Es una tierra yerma, sin esperanzas. 

Nación que olvida su pasado, carne derrotada al pie del Templo Mayor. 

Seguro te sentarás frente a un teclado mientras buscas las palabras correctas para retratar este universo. Desearás enumerar cuanto has vivido en cien metros cuadrados: tu enojo, el insomnio, la pérdida de tu virginidad. Una verdadera vida, algo completamente tuyo que se baña con el sentimiento tan pesado, tan desgastante de que jamás podrás escapar a este abrazo viejo, que el destino te depara la misma suerte que a tu tío, un artista venido a menos, cuya única aspiración no es crear sino subsistir. 

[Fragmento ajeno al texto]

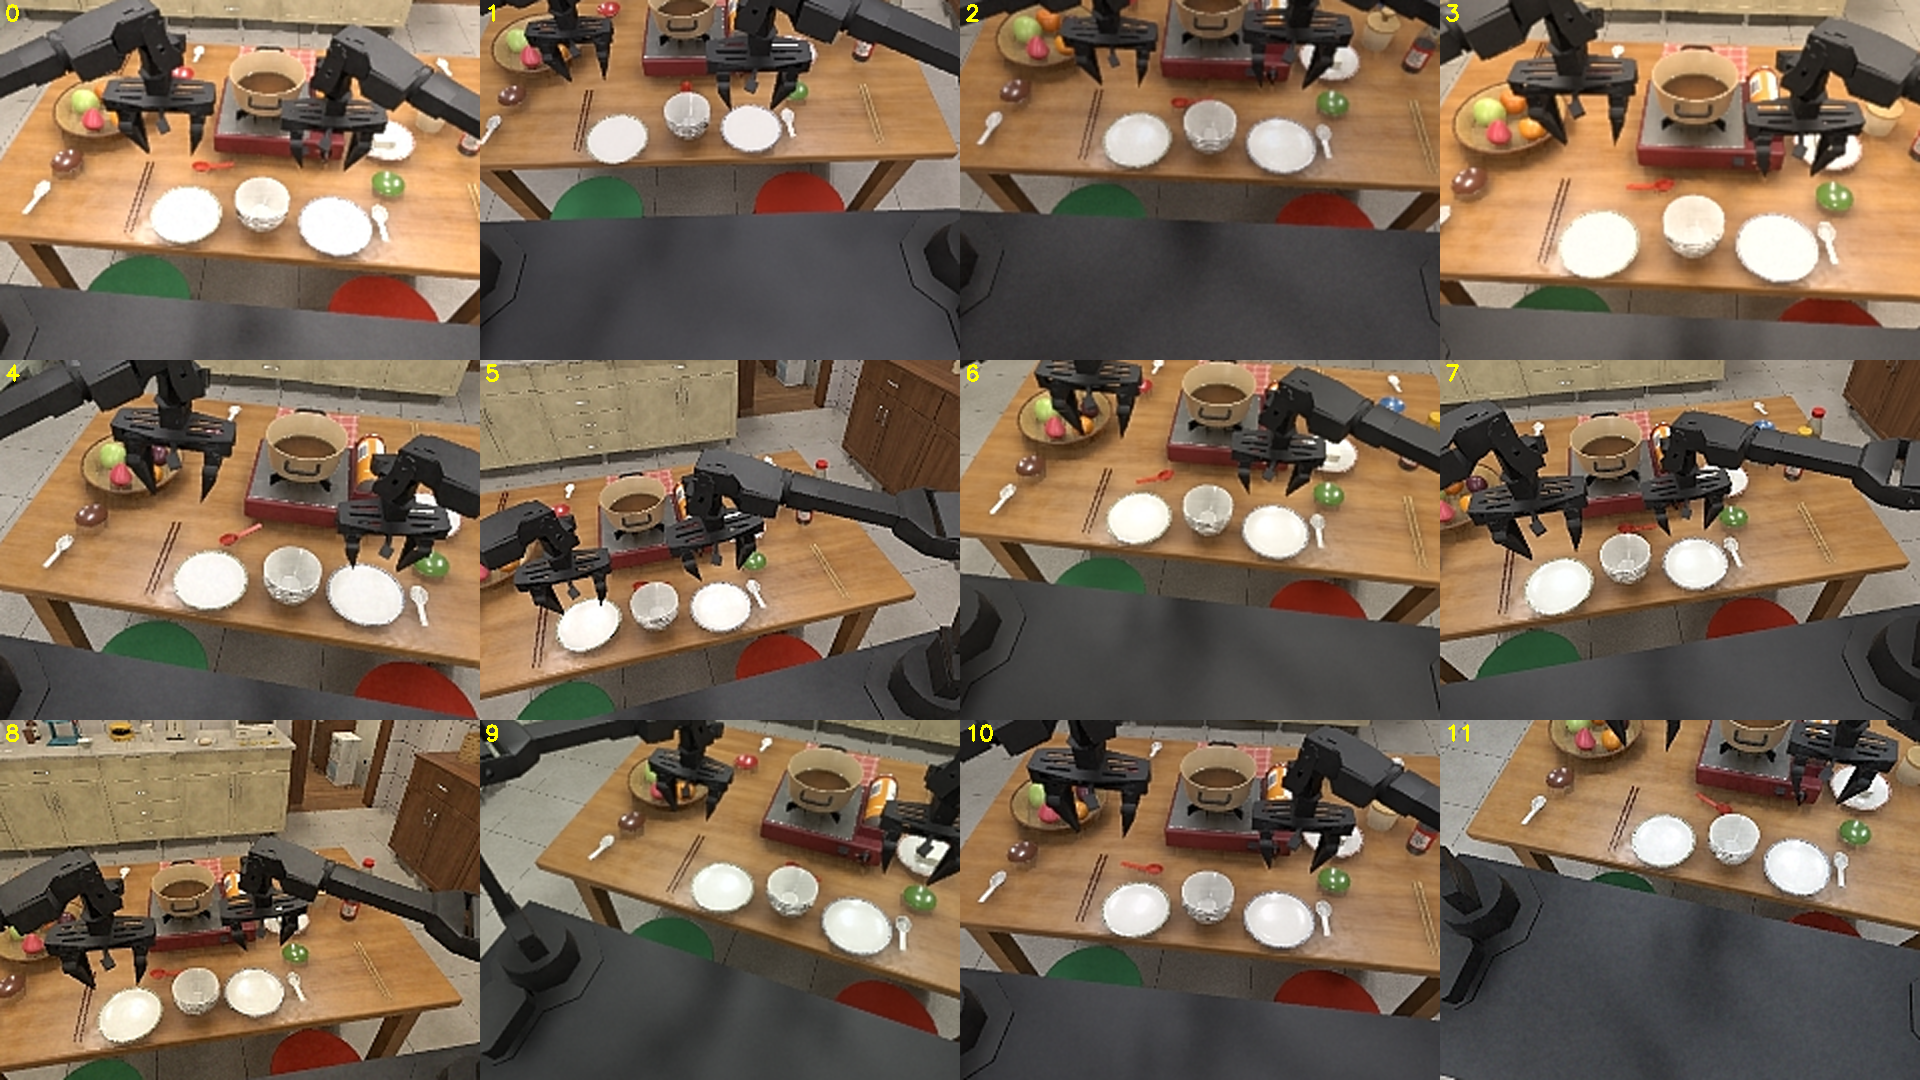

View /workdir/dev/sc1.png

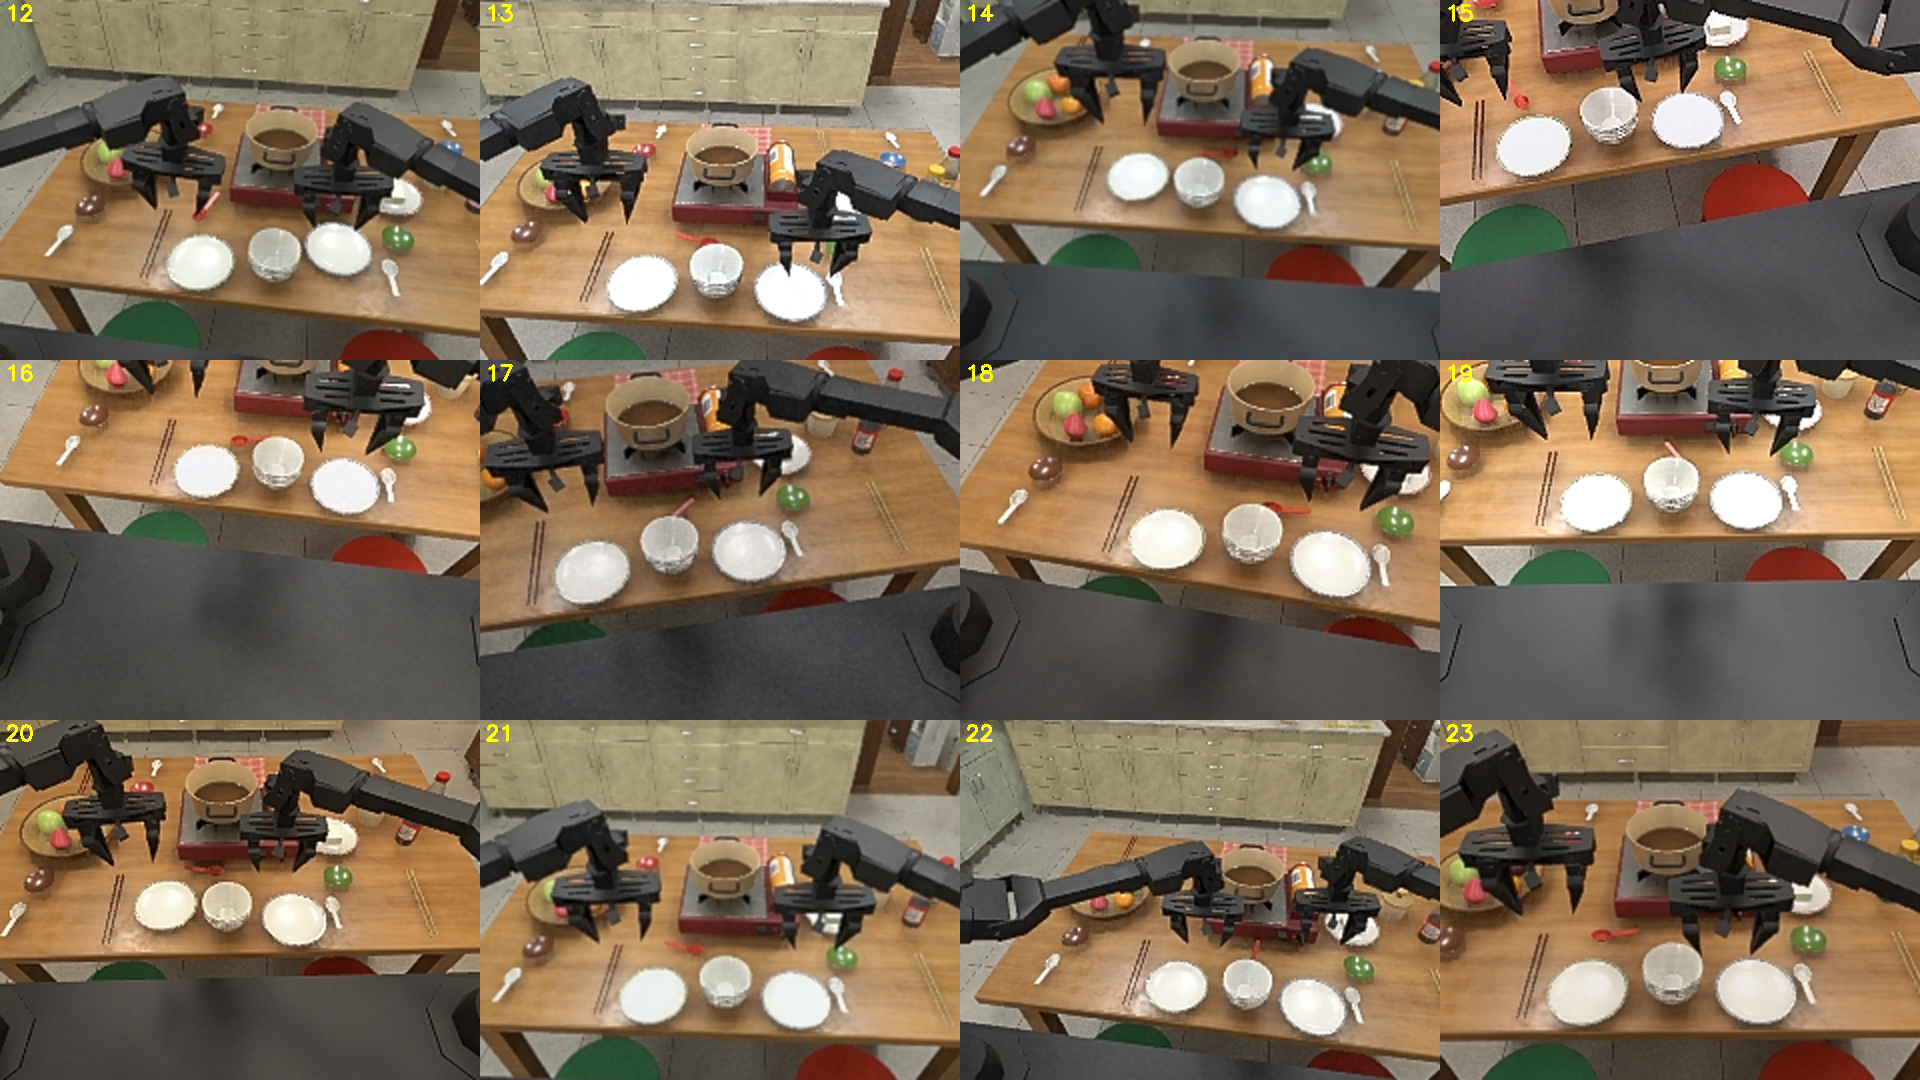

Existes sin quererlo, obligado a mantenerte en un vientre que corroen los grandes terremotos y los hundimientos paulatinos en la zona. Sofocas tus impulsos de considerar algún escape tras unas cuantas promociones de caguamas por $40 pesos, de litros de aguarrás con caña por apenas otros $20. Beberás a solas casi todo el tiempo, cobijándote con la sombra de tu ceño. Perderás el conocimiento de brazo de tus amigos, llorarás por cuánto pierdes, por cuánto corre el tiempo sin notarlo, por lo negra que se torna la laguna de tus pensamientos ebrios. Te compones, como López, de los fragmentos que dibujan tu silueta sin nunca definirte. Eres la sombra que repta entre lenguas luminiscentes de un cielo sin estrellas, que tirita con el soplo gélido de invierno escurriéndose por la ventana. Acaso sea ésta tu verdadera madre, más allá de sólo ser quien cumple tus deseos. Aquí compones la nueva realidad con la que sueñas, el Purgatorio ahogándote con aires calmos y el Paraíso deleitándote con sus brisas frescas. 

Llevas apenas un montoncito de meses, contados con los dedos de ambas manos, en el viejo barrio de San Juan. Con medio cuerpo asomándose por la ventana, miras a la calle y sientes que tu corazón repite: 

Estás en casa. 

Estás en casa. 

Estás en casa. 

Semblanza:

Carlos Yabib (Tijuana, 1994). Estudiante de la licenciatura en Escritura Creativa y Literatura de la Universidad del Claustro de Sor Juana, fue seleccionado del programa Talentos Artísticos: Valores de Baja California durante el periodo 2011-2014. Ha colaborado con revistas digitales como Gargantúa, Diez4 y Umbral (SAINDE), así como con el suplemento cultural Identidad del periódico El Mexicano. Participó en el marco de la 30o-32º Feria del Libro Tijuana, así como en el XI Festival de Literatura del Noroeste FeLiNo y la 37º Feria del Libro Infantil y Juvenil en CDMX. Trabajo suyo aparece en la antología de cuento Fragmentarios, coordinada por el Instituto de Cultura de Baja California.